Singapore: Boehringer Ingelheim and Eli Lilly and Company received approved from the US FDA for a supplemental new drug application (sNDA) for Tradjenta (linagliptin) tablets for use as add-on therapy to insulin.

Tradjenta is a prescription medication used along with diet and exercise to lower blood sugar in adults with type 2 diabetes, and can be used as monotherapy or in combination with other commonly prescribed medications for type 2 diabetes, such as metformin, sulfonylurea, pioglitazone or insulin. Tradjenta should not be used in patients with type 1 diabetes or for the treatment of diabetic ketoacidosis (increased ketones in the blood or urine).

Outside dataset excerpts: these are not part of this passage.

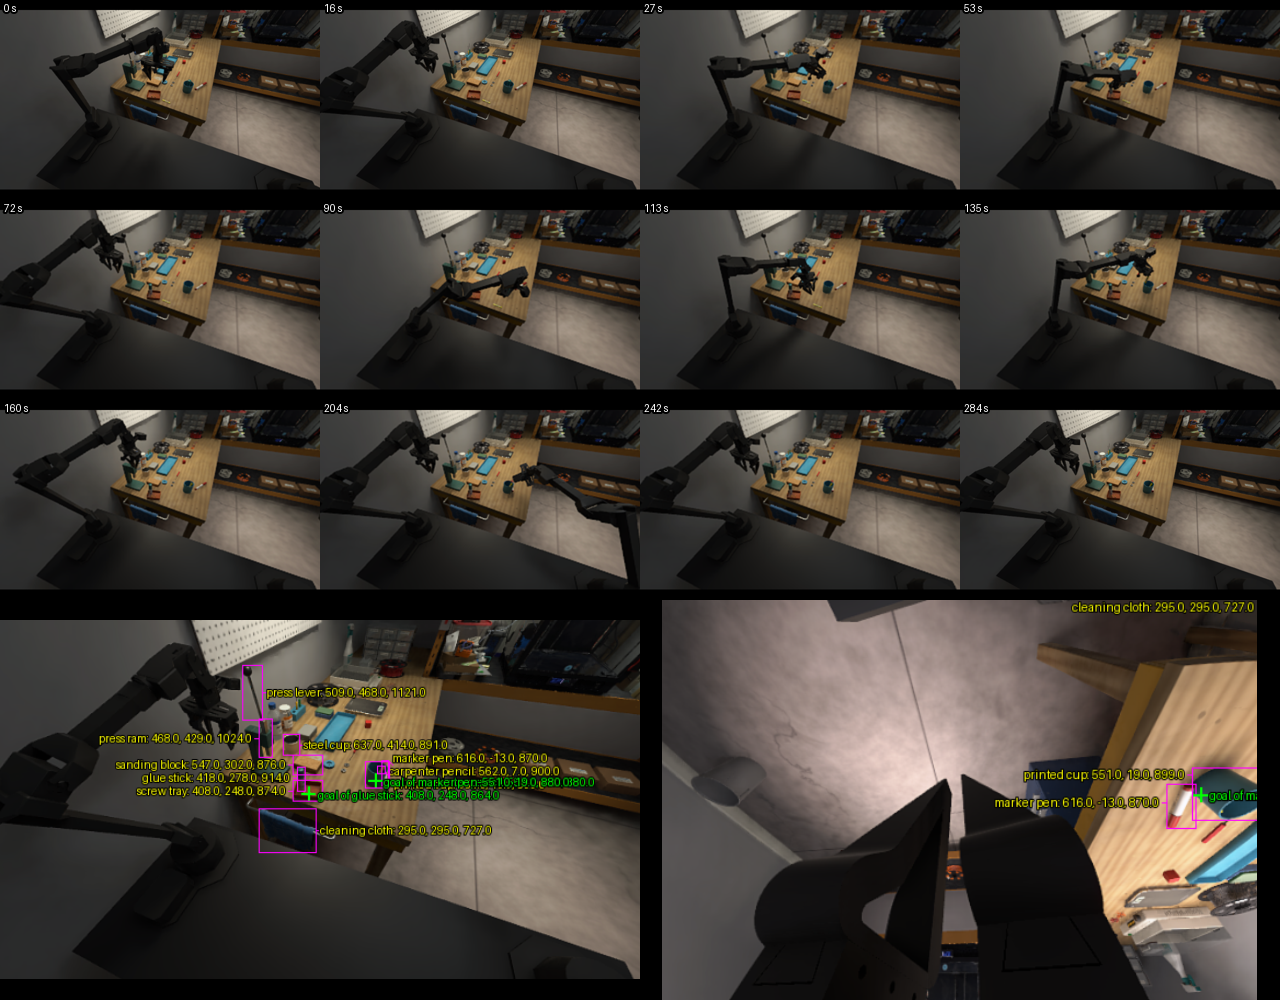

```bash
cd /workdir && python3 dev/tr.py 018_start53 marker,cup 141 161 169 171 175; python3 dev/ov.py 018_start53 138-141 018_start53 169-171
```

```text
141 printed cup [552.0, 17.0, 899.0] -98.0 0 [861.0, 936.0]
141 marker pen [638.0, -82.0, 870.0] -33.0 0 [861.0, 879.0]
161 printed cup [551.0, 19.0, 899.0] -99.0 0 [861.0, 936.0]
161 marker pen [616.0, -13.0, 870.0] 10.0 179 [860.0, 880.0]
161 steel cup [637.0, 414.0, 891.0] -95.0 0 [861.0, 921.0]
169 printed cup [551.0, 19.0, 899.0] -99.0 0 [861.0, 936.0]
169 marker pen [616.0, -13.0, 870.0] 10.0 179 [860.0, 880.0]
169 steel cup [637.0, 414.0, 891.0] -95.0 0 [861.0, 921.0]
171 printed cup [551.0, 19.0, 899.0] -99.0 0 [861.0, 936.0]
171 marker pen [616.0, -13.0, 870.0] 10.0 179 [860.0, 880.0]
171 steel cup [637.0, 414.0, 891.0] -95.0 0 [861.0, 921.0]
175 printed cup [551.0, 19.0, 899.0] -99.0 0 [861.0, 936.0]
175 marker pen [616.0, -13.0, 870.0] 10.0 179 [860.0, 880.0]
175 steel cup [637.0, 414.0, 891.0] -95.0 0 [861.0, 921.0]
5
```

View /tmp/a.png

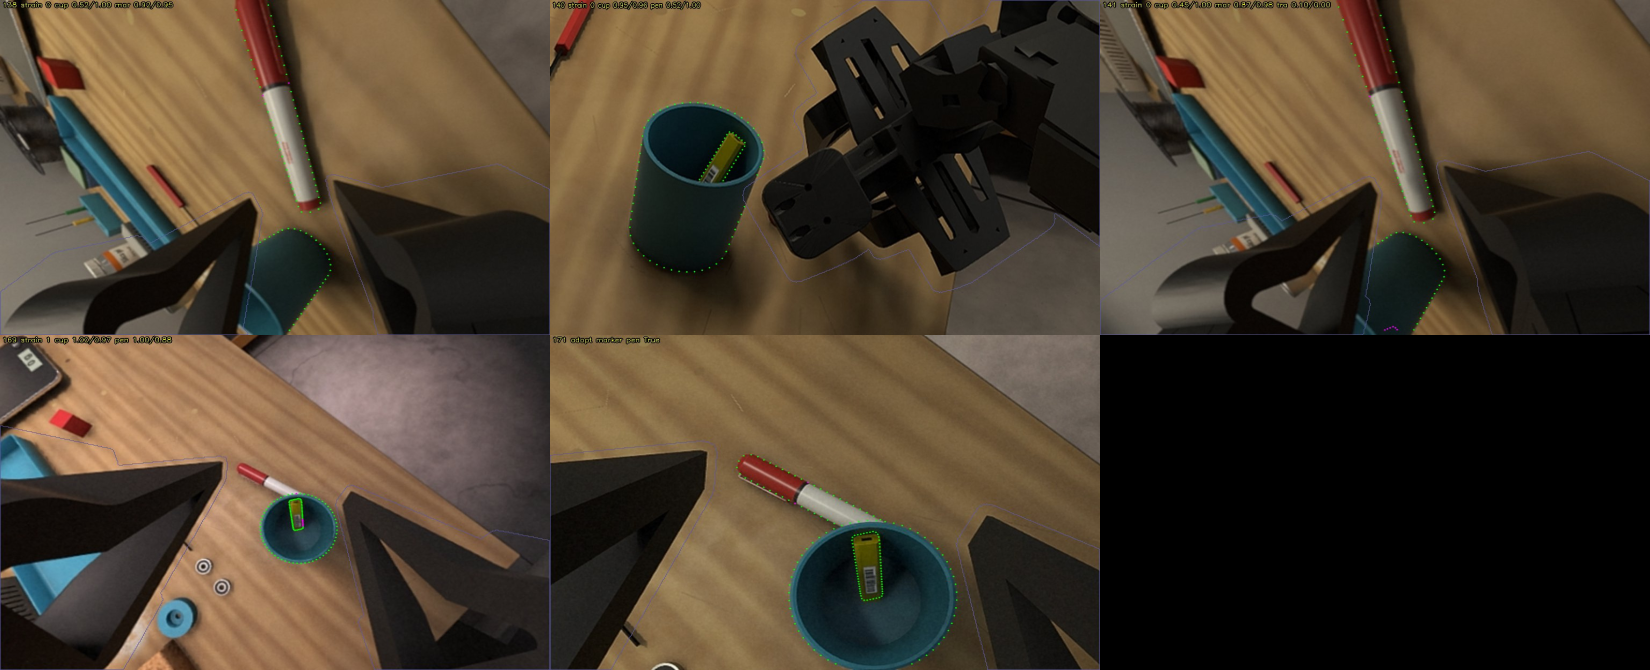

The FDA's decision is based on data from a 52-week, phase III trial demonstrating the efficacy of Tradjenta in combination with insulin (with or without metformin and/or pioglitazone). The trial results showed adding Tradjenta to insulin produced better glucose control than insulin alone, with similar incidence of hypoglycemia (low blood sugar) in both treatment groups. Tradjenta belongs to a class of prescription medications called dipeptidyl peptidase-4 (DPP-4) inhibitors and is the first member of its class to be approved at one dosage strength (5 mg, once-daily).

Additionally, the FDA-approved label includes a clinical study in people with severe chronic renal impairment. Data from a 52-week, double-blind, randomized, placebo-controlled trial showed that use of TRADJENTA 5 mg plus other glucose-lowering therapies in this patient population provided a statistically significant improvement in glycated hemoglobin (HbA1c or A1C) as compared to placebo (placebo-adjusted reduction of 0.7 percent).

Dr John Smith, senior VP, clinical development and medical affairs, Boehringer Ingelheim, said that, "Many people with type 2 diabetes taking insulin also require additional medication. With today's FDA decision, Tradjenta can be an effective add-on therapy with a demonstrated safety profile to help adult patients on insulin to improve their blood sugar control. Tradjenta is the only once-daily, one-dose drug in its class without the need for dose adjustment regardless of declining renal function or hepatic impairment."